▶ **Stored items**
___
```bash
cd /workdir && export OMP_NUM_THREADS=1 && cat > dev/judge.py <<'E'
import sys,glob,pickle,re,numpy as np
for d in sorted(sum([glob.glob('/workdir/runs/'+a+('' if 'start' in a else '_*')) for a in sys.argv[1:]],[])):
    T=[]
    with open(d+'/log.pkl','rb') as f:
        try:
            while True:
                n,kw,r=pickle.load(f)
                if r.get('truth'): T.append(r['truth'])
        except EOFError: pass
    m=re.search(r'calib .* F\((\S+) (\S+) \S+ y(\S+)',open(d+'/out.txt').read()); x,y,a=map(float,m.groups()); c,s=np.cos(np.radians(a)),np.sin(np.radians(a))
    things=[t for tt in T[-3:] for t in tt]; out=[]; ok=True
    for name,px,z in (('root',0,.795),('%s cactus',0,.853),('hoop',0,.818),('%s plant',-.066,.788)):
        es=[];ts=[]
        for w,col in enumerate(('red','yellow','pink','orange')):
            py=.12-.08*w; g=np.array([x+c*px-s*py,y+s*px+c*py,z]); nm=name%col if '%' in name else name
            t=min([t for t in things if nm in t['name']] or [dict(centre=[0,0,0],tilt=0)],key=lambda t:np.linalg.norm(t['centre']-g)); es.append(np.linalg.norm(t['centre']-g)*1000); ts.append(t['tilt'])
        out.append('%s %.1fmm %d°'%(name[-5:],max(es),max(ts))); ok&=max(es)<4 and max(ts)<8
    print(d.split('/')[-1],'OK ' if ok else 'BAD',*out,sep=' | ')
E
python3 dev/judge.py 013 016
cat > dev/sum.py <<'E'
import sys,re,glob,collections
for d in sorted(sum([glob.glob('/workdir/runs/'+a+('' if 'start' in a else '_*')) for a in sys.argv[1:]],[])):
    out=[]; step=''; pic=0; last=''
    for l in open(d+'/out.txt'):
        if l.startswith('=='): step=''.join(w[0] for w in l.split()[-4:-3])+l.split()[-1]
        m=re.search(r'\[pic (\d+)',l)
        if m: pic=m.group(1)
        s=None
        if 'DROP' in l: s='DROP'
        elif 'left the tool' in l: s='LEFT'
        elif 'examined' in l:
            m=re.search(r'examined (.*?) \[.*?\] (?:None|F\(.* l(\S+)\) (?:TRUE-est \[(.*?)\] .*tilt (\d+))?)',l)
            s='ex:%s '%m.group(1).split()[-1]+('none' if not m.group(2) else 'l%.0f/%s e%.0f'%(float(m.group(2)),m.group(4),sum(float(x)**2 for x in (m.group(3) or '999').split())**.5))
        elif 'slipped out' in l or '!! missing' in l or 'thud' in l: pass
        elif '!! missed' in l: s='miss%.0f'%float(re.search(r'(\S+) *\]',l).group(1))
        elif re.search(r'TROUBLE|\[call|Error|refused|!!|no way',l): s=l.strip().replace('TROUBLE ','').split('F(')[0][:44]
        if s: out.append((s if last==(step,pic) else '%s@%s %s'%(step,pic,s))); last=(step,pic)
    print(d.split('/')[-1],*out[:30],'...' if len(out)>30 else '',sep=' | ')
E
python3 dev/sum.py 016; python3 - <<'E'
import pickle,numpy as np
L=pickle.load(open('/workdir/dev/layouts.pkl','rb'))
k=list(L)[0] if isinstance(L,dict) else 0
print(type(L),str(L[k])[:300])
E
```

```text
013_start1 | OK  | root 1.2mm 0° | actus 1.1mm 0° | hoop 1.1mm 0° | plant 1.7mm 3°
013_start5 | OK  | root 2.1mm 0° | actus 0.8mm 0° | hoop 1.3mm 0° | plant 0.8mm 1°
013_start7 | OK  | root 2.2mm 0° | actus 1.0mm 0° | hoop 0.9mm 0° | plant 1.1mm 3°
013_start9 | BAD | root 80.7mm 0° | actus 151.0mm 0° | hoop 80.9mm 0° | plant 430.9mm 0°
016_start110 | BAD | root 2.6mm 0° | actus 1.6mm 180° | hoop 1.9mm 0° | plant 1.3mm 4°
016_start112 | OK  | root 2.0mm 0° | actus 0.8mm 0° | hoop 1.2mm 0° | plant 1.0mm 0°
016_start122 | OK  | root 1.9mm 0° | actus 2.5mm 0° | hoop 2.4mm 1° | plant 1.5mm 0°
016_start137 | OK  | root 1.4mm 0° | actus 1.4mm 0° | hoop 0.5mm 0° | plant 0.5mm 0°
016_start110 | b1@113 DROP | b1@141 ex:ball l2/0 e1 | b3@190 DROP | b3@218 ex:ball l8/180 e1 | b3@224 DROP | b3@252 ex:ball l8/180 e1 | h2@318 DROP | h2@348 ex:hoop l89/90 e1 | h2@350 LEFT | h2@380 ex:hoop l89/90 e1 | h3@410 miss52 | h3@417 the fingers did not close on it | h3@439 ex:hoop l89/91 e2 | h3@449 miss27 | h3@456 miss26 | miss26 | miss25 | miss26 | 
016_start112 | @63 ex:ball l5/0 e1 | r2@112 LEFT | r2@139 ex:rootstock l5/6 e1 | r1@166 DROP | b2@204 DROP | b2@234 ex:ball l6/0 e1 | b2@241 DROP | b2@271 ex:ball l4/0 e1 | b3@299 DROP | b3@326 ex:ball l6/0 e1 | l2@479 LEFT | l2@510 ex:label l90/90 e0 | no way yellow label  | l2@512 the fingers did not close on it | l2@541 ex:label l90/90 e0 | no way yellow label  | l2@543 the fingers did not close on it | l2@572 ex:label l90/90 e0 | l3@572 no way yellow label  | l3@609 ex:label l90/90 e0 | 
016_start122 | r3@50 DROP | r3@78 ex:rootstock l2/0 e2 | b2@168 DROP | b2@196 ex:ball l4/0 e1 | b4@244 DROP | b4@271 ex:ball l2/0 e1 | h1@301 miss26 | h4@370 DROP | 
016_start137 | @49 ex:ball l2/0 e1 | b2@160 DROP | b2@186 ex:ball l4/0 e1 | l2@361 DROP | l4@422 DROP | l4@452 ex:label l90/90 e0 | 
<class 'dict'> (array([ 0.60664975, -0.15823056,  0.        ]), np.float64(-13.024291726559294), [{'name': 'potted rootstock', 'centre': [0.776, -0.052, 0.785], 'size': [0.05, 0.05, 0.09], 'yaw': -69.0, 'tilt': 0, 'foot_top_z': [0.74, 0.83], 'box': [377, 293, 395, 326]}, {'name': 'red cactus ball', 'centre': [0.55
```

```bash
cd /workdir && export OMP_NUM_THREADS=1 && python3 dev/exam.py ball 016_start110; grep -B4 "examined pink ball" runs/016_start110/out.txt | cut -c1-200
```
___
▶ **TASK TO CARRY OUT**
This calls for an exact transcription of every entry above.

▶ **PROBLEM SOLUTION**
```bash
cd /workdir && export OMP_NUM_THREADS=1 && cat > dev/judge.py <<'E'
import sys,glob,pickle,re,numpy as np
for d in sorted(sum([glob.glob('/workdir/runs/'+a+('' if 'start' in a else '_*')) for a in sys.argv[1:]],[])):
    T=[]
    with open(d+'/log.pkl','rb') as f:
        try:
            while True:
                n,kw,r=pickle.load(f)
                if r.get('truth'): T.append(r['truth'])
        except EOFError: pass
    m=re.search(r'calib .* F\((\S+) (\S+) \S+ y(\S+)',open(d+'/out.txt').read()); x,y,a=map(float,m.groups()); c,s=np.cos(np.radians(a)),np.sin(np.radians(a))
    things=[t for tt in T[-3:] for t in tt]; out=[]; ok=True
    for name,px,z in (('root',0,.795),('%s cactus',0,.853),('hoop',0,.818),('%s plant',-.066,.788)):
        es=[];ts=[]
        for w,col in enumerate(('red','yellow','pink','orange')):
            py=.12-.08*w; g=np.array([x+c*px-s*py,y+s*px+c*py,z]); nm=name%col if '%' in name else name
            t=min([t for t in things if nm in t['name']] or [dict(centre=[0,0,0],tilt=0)],key=lambda t:np.linalg.norm(t['centre']-g)); es.append(np.linalg.norm(t['centre']-g)*1000); ts.append(t['tilt'])
        out.append('%s %.1fmm %d°'%(name[-5:],max(es),max(ts))); ok&=max(es)<4 and max(ts)<8
    print(d.split('/')[-1],'OK ' if ok else 'BAD',*out,sep=' | ')
E
python3 dev/judge.py 013 016
cat > dev/sum.py <<'E'
import sys,re,glob,collections
for d in sorted(sum([glob.glob('/workdir/runs/'+a+('' if 'start' in a else '_*')) for a in sys.argv[1:]],[])):
    out=[]; step=''; pic=0; last=''
    for l in open(d+'/out.txt'):
        if l.startswith('=='): step=''.join(w[0] for w in l.split()[-4:-3])+l.split()[-1]
        m=re.search(r'\[pic (\d+)',l)
        if m: pic=m.group(1)
        s=None
        if 'DROP' in l: s='DROP'
        elif 'left the tool' in l: s='LEFT'
        elif 'examined' in l:
            m=re.search(r'examined (.*?) \[.*?\] (?:None|F\(.* l(\S+)\) (?:TRUE-est \[(.*?)\] .*tilt (\d+))?)',l)
            s='ex:%s '%m.group(1).split()[-1]+('none' if not m.group(2) else 'l%.0f/%s e%.0f'%(float(m.group(2)),m.group(4),sum(float(x)**2 for x in (m.group(3) or '999').split())**.5))
        elif 'slipped out' in l or '!! missing' in l or 'thud' in l: pass
        elif '!! missed' in l: s='miss%.0f'%float(re.search(r'(\S+) *\]',l).group(1))
        elif re.search(r'TROUBLE|\[call|Error|refused|!!|no way',l): s=l.strip().replace('TROUBLE ','').split('F(')[0][:44]
        if s: out.append((s if last==(step,pic) else '%s@%s %s'%(step,pic,s))); last=(step,pic)
    print(d.split('/')[-1],*out[:30],'...' if len(out)>30 else '',sep=' | ')
E
python3 dev/sum.py 016; python3 - <<'E'
import pickle,numpy as np
L=pickle.load(open('/workdir/dev/layouts.pkl','rb'))
k=list(L)[0] if isinstance(L,dict) else 0
print(type(L),str(L[k])[:300])
E
```

```text
013_start1 | OK  | root 1.2mm 0° | actus 1.1mm 0° | hoop 1.1mm 0° | plant 1.7mm 3°
013_start5 | OK  | root 2.1mm 0° | actus 0.8mm 0° | hoop 1.3mm 0° | plant 0.8mm 1°
013_start7 | OK  | root 2.2mm 0° | actus 1.0mm 0° | hoop 0.9mm 0° | plant 1.1mm 3°
013_start9 | BAD | root 80.7mm 0° | actus 151.0mm 0° | hoop 80.9mm 0° | plant 430.9mm 0°
016_start110 | BAD | root 2.6mm 0° | actus 1.6mm 180° | hoop 1.9mm 0° | plant 1.3mm 4°
016_start112 | OK  | root 2.0mm 0° | actus 0.8mm 0° | hoop 1.2mm 0° | plant 1.0mm 0°
016_start122 | OK  | root 1.9mm 0° | actus 2.5mm 0° | hoop 2.4mm 1° | plant 1.5mm 0°
016_start137 | OK  | root 1.4mm 0° | actus 1.4mm 0° | hoop 0.5mm 0° | plant 0.5mm 0°
016_start110 | b1@113 DROP | b1@141 ex:ball l2/0 e1 | b3@190 DROP | b3@218 ex:ball l8/180 e1 | b3@224 DROP | b3@252 ex:ball l8/180 e1 | h2@318 DROP | h2@348 ex:hoop l89/90 e1 | h2@350 LEFT | h2@380 ex:hoop l89/90 e1 | h3@410 miss52 | h3@417 the fingers did not close on it | h3@439 ex:hoop l89/91 e2 | h3@449 miss27 | h3@456 miss26 | miss26 | miss25 | miss26 | 
016_start112 | @63 ex:ball l5/0 e1 | r2@112 LEFT | r2@139 ex:rootstock l5/6 e1 | r1@166 DROP | b2@204 DROP | b2@234 ex:ball l6/0 e1 | b2@241 DROP | b2@271 ex:ball l4/0 e1 | b3@299 DROP | b3@326 ex:ball l6/0 e1 | l2@479 LEFT | l2@510 ex:label l90/90 e0 | no way yellow label  | l2@512 the fingers did not close on it | l2@541 ex:label l90/90 e0 | no way yellow label  | l2@543 the fingers did not close on it | l2@572 ex:label l90/90 e0 | l3@572 no way yellow label  | l3@609 ex:label l90/90 e0 | 
016_start122 | r3@50 DROP | r3@78 ex:rootstock l2/0 e2 | b2@168 DROP | b2@196 ex:ball l4/0 e1 | b4@244 DROP | b4@271 ex:ball l2/0 e1 | h1@301 miss26 | h4@370 DROP | 
016_start137 | @49 ex:ball l2/0 e1 | b2@160 DROP | b2@186 ex:ball l4/0 e1 | l2@361 DROP | l4@422 DROP | l4@452 ex:label l90/90 e0 | 
<class 'dict'> (array([ 0.60664975, -0.15823056,  0.        ]), np.float64(-13.024291726559294), [{'name': 'potted rootstock', 'centre': [0.776, -0.052, 0.785], 'size': [0.05, 0.05, 0.09], 'yaw': -69.0, 'tilt': 0, 'foot_top_z': [0.74, 0.83], 'box': [377, 293, 395, 326]}, {'name': 'red cactus ball', 'centre': [0.55
```

```bash
cd /workdir && export OMP_NUM_THREADS=1 && python3 dev/exam.py ball 016_start110; grep -B4 "examined pink ball" runs/016_start110/out.txt | cut -c1-200
```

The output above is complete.